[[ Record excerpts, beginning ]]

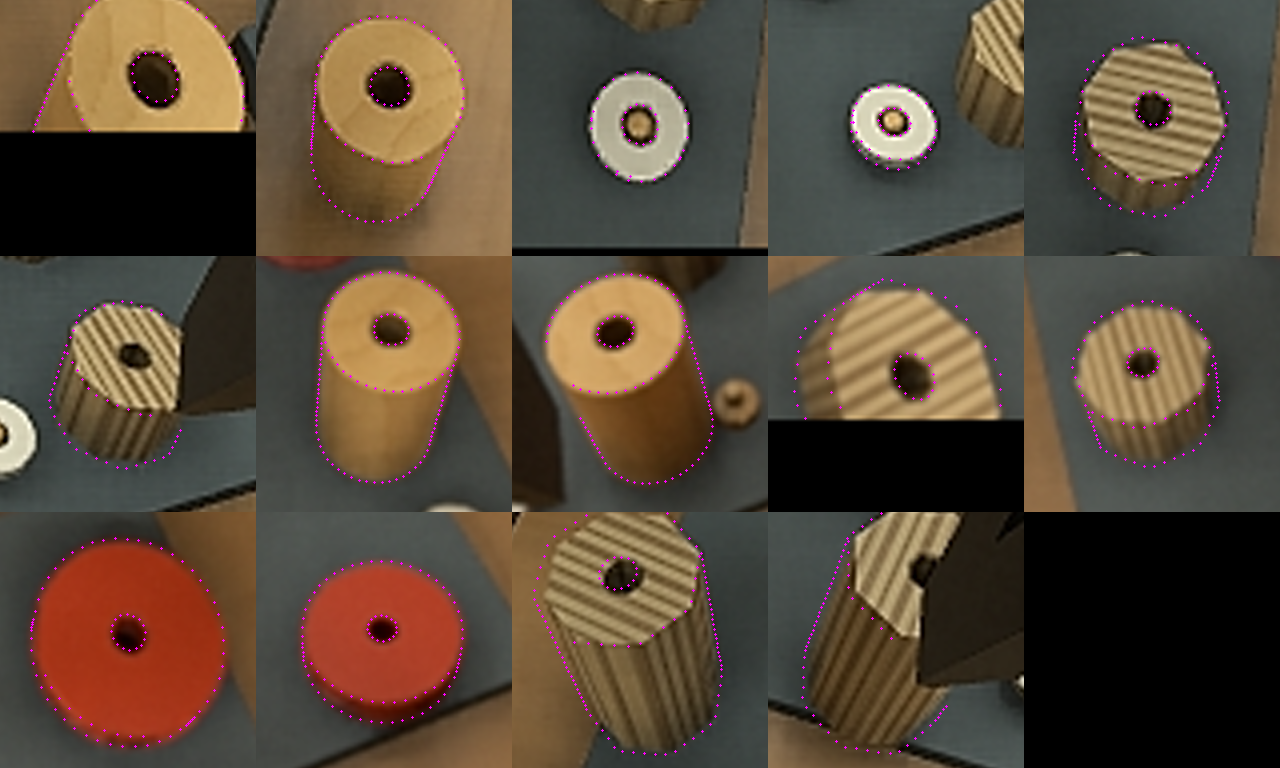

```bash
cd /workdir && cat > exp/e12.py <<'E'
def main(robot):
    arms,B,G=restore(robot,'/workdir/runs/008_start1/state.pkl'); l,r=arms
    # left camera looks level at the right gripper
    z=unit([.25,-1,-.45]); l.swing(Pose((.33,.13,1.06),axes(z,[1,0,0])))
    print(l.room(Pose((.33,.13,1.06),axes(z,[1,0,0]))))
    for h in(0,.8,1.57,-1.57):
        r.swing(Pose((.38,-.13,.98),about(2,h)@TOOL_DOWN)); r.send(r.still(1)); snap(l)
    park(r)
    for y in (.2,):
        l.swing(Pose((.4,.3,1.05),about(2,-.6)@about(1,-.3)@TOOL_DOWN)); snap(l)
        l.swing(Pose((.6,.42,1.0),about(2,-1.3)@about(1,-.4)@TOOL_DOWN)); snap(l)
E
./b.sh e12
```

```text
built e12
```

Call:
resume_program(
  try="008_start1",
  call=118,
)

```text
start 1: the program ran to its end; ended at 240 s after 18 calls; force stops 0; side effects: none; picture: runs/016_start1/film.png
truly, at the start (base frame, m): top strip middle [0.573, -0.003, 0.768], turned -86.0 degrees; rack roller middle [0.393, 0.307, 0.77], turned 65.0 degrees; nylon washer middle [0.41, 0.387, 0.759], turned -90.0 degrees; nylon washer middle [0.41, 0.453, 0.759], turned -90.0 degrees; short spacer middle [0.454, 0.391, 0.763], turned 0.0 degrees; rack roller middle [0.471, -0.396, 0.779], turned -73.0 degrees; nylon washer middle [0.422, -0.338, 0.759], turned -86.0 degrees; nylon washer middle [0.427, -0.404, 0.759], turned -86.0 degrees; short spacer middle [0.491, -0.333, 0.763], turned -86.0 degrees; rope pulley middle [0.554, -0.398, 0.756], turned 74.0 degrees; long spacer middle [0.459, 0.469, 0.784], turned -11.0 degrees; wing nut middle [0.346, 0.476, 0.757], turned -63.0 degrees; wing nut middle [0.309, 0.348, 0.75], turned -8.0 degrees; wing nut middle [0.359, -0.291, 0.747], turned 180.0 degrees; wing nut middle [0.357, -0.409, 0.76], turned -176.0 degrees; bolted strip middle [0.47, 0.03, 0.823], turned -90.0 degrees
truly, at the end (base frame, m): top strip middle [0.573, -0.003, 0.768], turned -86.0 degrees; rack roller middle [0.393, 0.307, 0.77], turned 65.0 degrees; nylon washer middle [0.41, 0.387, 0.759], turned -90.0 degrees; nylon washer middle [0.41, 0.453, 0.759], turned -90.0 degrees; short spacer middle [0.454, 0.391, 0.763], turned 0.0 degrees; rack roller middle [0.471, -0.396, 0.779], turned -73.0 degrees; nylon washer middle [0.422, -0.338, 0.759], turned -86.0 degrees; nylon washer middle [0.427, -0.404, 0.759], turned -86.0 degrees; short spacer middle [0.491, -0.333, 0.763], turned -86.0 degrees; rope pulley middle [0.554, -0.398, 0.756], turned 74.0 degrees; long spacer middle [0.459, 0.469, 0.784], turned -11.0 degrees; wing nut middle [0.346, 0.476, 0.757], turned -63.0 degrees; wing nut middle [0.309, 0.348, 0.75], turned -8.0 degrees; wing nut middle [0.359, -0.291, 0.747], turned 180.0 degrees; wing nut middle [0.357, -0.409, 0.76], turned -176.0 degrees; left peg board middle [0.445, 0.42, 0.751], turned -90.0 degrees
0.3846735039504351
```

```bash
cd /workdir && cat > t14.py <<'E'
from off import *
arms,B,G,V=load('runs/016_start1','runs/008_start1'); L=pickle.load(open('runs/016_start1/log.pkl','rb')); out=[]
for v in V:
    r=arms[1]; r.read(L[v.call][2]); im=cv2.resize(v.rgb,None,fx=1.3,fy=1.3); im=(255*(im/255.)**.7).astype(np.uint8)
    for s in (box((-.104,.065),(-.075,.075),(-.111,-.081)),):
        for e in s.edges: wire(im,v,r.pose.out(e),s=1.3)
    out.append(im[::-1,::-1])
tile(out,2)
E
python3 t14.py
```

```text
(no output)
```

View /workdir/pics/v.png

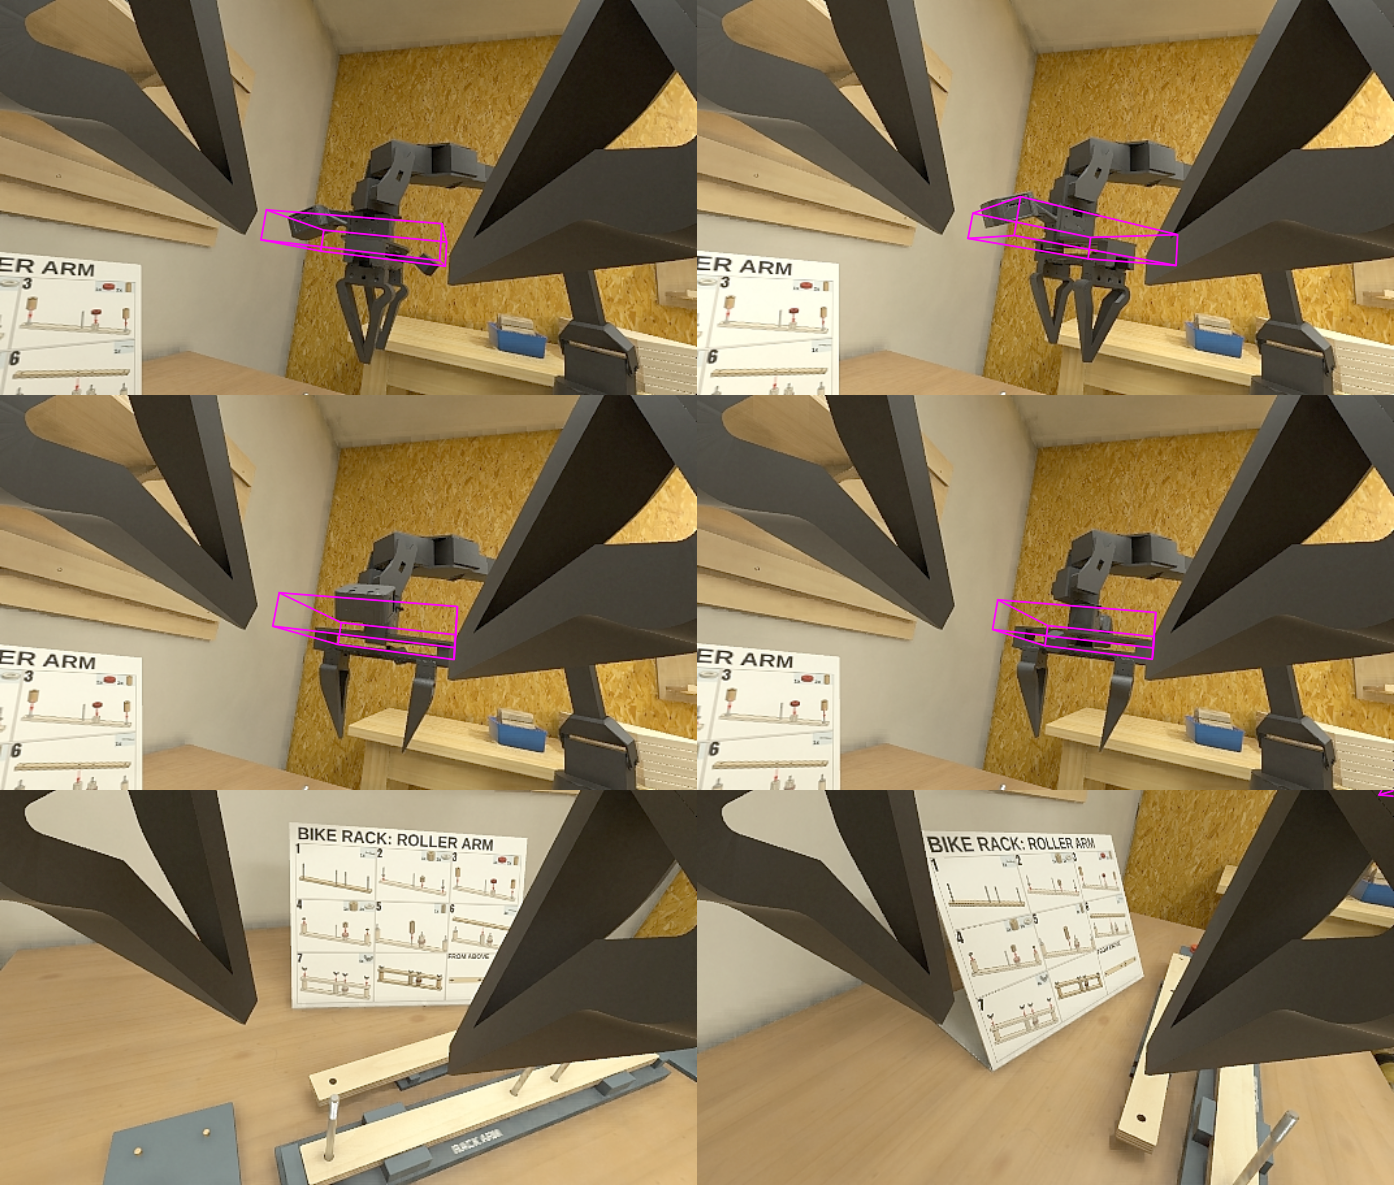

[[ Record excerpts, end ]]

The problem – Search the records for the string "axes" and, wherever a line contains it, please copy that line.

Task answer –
    z=unit([.25,-1,-.45]); l.swing(Pose((.33,.13,1.06),axes(z,[1,0,0])))
    print(l.room(Pose((.33,.13,1.06),axes(z,[1,0,0]))))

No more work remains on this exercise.